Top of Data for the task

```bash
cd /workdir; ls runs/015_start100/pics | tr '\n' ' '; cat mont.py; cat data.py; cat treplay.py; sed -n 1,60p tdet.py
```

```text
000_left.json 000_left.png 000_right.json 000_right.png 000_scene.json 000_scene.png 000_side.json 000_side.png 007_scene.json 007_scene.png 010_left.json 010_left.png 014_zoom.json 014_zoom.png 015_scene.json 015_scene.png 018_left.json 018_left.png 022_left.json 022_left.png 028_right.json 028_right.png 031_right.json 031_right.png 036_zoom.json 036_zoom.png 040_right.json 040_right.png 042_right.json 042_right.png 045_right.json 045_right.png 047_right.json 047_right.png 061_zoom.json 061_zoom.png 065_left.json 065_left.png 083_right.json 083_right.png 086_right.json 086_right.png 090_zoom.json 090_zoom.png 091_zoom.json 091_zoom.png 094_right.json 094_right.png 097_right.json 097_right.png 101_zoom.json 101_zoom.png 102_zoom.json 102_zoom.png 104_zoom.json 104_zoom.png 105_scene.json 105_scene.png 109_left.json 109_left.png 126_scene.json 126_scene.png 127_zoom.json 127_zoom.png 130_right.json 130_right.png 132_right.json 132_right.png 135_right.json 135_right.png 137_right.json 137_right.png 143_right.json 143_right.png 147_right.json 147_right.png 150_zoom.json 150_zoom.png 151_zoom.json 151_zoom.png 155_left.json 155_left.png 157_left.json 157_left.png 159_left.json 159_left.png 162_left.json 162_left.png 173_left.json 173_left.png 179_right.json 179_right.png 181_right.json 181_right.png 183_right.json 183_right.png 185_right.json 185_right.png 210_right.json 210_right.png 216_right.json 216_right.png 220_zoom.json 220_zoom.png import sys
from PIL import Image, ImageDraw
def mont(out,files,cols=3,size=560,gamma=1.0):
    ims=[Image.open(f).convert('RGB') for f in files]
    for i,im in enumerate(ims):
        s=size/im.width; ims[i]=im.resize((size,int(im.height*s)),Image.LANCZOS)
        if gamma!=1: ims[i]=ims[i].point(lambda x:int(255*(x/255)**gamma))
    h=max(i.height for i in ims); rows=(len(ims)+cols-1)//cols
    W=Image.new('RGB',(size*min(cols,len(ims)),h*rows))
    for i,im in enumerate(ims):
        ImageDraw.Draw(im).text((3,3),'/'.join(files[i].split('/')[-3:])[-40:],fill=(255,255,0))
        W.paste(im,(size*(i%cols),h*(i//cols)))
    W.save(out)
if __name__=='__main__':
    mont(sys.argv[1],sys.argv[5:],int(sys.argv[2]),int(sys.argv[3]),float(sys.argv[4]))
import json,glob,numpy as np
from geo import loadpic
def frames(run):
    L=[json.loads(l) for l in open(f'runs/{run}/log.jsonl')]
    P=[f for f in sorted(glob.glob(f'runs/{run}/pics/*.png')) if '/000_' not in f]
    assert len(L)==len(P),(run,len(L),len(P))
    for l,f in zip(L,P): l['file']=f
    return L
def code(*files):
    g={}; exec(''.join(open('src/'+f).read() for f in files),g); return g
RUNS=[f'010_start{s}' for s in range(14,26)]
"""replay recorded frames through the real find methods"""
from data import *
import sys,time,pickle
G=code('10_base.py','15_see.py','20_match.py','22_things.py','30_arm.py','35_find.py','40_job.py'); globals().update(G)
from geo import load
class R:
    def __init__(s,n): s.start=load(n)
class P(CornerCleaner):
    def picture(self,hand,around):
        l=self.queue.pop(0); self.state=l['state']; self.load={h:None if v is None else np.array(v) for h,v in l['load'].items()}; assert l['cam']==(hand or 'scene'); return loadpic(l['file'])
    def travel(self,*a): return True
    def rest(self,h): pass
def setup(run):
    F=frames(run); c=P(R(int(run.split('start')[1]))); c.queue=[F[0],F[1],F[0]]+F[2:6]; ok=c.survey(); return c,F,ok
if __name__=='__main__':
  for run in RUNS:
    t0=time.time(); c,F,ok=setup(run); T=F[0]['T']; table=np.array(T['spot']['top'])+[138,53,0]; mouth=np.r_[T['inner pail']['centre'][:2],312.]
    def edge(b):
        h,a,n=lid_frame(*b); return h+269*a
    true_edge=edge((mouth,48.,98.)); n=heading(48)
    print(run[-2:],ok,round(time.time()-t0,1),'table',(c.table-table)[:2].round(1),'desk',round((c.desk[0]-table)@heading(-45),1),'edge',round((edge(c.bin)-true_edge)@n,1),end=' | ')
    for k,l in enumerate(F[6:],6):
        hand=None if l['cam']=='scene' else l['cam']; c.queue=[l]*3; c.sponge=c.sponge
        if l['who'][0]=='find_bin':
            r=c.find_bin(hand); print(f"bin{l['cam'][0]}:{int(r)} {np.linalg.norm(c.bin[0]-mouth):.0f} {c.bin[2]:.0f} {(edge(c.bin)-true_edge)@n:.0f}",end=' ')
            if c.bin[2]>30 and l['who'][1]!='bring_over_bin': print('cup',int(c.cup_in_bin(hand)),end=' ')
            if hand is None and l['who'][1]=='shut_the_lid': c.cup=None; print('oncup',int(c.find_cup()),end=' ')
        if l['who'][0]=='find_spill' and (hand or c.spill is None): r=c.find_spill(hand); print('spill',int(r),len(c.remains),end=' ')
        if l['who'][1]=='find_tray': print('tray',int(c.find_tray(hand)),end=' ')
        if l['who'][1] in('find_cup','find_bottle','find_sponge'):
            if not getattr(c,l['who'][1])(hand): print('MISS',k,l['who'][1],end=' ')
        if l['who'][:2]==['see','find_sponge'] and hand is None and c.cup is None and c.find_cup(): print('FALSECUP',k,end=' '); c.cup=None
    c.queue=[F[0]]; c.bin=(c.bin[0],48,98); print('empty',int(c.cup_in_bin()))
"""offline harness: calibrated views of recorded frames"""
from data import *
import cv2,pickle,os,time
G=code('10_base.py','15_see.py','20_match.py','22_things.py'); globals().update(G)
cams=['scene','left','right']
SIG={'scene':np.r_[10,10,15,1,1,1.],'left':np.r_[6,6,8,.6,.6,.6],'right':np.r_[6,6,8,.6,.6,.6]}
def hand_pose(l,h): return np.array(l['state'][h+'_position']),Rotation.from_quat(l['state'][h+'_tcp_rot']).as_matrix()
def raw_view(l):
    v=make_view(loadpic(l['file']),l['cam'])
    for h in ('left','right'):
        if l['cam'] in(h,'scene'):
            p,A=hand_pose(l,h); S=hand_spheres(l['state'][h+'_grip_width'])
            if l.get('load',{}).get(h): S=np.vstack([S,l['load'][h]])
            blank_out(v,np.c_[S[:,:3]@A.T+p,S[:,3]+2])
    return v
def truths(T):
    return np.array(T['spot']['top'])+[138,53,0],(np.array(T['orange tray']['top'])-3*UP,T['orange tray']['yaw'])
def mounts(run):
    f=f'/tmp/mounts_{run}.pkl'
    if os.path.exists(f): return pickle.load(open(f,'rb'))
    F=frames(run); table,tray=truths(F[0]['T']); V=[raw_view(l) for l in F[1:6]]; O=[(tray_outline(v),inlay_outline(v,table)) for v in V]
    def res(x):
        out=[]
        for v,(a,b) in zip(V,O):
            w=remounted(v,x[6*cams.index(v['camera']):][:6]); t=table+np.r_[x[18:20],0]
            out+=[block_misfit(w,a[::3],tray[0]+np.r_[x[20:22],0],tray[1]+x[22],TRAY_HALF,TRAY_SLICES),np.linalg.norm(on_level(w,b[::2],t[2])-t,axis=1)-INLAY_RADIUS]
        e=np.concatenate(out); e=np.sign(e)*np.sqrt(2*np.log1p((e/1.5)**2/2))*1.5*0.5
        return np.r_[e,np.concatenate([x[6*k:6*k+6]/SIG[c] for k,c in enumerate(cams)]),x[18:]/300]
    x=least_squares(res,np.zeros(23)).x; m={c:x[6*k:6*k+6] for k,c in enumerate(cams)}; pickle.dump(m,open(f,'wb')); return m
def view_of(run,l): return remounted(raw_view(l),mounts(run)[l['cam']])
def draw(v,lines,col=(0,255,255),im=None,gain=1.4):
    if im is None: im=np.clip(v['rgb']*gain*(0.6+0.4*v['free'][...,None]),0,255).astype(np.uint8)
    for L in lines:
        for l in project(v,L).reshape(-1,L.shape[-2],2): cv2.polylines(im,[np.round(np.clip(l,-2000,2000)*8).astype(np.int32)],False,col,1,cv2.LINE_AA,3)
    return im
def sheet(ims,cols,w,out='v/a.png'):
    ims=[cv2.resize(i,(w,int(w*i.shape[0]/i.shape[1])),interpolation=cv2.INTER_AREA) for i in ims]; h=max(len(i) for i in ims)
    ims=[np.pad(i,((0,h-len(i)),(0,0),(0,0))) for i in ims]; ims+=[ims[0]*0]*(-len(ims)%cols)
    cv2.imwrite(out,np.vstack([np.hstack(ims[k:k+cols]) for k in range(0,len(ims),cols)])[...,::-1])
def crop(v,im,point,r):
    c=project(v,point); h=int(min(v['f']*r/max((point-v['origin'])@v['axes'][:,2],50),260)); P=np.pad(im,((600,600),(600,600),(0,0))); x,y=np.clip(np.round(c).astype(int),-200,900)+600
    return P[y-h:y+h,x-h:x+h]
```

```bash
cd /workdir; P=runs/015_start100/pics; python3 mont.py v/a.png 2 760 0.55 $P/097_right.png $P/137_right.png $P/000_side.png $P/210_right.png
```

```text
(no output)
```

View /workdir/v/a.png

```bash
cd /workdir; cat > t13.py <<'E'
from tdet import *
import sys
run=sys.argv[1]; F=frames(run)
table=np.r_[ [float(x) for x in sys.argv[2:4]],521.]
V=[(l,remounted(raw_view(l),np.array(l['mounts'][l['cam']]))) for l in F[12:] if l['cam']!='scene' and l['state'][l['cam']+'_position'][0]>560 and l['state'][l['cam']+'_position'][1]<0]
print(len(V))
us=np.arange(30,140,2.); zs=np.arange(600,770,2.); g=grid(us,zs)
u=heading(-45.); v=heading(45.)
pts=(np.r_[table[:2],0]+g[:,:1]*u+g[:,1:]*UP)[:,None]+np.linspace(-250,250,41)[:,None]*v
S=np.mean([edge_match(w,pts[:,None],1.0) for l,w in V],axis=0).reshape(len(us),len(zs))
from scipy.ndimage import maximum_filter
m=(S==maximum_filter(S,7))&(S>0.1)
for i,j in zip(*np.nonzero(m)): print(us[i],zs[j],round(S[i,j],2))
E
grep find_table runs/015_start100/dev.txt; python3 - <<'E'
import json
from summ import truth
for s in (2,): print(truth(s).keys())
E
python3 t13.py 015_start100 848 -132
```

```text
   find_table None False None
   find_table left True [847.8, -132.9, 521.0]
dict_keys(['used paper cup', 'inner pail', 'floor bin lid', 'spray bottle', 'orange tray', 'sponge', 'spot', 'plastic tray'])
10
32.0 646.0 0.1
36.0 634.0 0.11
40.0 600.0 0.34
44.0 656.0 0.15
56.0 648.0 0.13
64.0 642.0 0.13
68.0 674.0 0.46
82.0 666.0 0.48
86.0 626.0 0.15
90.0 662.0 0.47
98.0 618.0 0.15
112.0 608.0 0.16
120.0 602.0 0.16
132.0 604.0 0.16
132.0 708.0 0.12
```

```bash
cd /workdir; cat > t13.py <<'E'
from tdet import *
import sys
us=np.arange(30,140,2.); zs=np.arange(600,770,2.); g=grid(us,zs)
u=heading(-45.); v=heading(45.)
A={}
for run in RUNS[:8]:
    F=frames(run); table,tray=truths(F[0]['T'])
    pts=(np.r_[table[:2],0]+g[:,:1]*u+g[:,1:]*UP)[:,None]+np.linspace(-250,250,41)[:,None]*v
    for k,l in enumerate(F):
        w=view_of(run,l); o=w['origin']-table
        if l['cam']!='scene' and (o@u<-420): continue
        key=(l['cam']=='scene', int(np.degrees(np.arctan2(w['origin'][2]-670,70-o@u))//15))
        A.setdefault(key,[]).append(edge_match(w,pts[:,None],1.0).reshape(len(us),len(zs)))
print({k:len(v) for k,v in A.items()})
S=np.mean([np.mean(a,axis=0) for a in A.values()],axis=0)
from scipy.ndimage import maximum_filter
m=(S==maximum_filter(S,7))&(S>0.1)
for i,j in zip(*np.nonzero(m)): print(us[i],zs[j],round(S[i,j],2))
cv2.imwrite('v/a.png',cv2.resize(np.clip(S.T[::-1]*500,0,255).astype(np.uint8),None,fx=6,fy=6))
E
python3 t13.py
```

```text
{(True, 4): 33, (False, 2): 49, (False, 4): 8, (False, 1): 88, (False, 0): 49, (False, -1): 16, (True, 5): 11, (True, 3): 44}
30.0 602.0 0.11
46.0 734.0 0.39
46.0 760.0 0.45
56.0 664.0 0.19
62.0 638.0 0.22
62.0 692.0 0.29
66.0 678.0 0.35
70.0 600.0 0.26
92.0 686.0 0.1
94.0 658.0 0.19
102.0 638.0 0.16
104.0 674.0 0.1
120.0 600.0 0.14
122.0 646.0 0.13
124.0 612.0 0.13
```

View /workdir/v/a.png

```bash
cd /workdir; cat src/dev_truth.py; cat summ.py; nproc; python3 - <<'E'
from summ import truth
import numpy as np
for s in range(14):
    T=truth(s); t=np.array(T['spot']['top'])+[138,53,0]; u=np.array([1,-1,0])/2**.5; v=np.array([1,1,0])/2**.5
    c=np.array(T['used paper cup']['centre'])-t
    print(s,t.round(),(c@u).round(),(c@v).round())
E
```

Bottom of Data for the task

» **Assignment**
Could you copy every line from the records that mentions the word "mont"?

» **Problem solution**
cd /workdir; ls runs/015_start100/pics | tr '\n' ' '; cat mont.py; cat data.py; cat treplay.py; sed -n 1,60p tdet.py
def mont(out,files,cols=3,size=560,gamma=1.0):
    mont(sys.argv[1],sys.argv[5:],int(sys.argv[2]),int(sys.argv[3]),float(sys.argv[4]))
cd /workdir; P=runs/015_start100/pics; python3 mont.py v/a.png 2 760 0.55 $P/097_right.png $P/137_right.png $P/000_side.png $P/210_right.png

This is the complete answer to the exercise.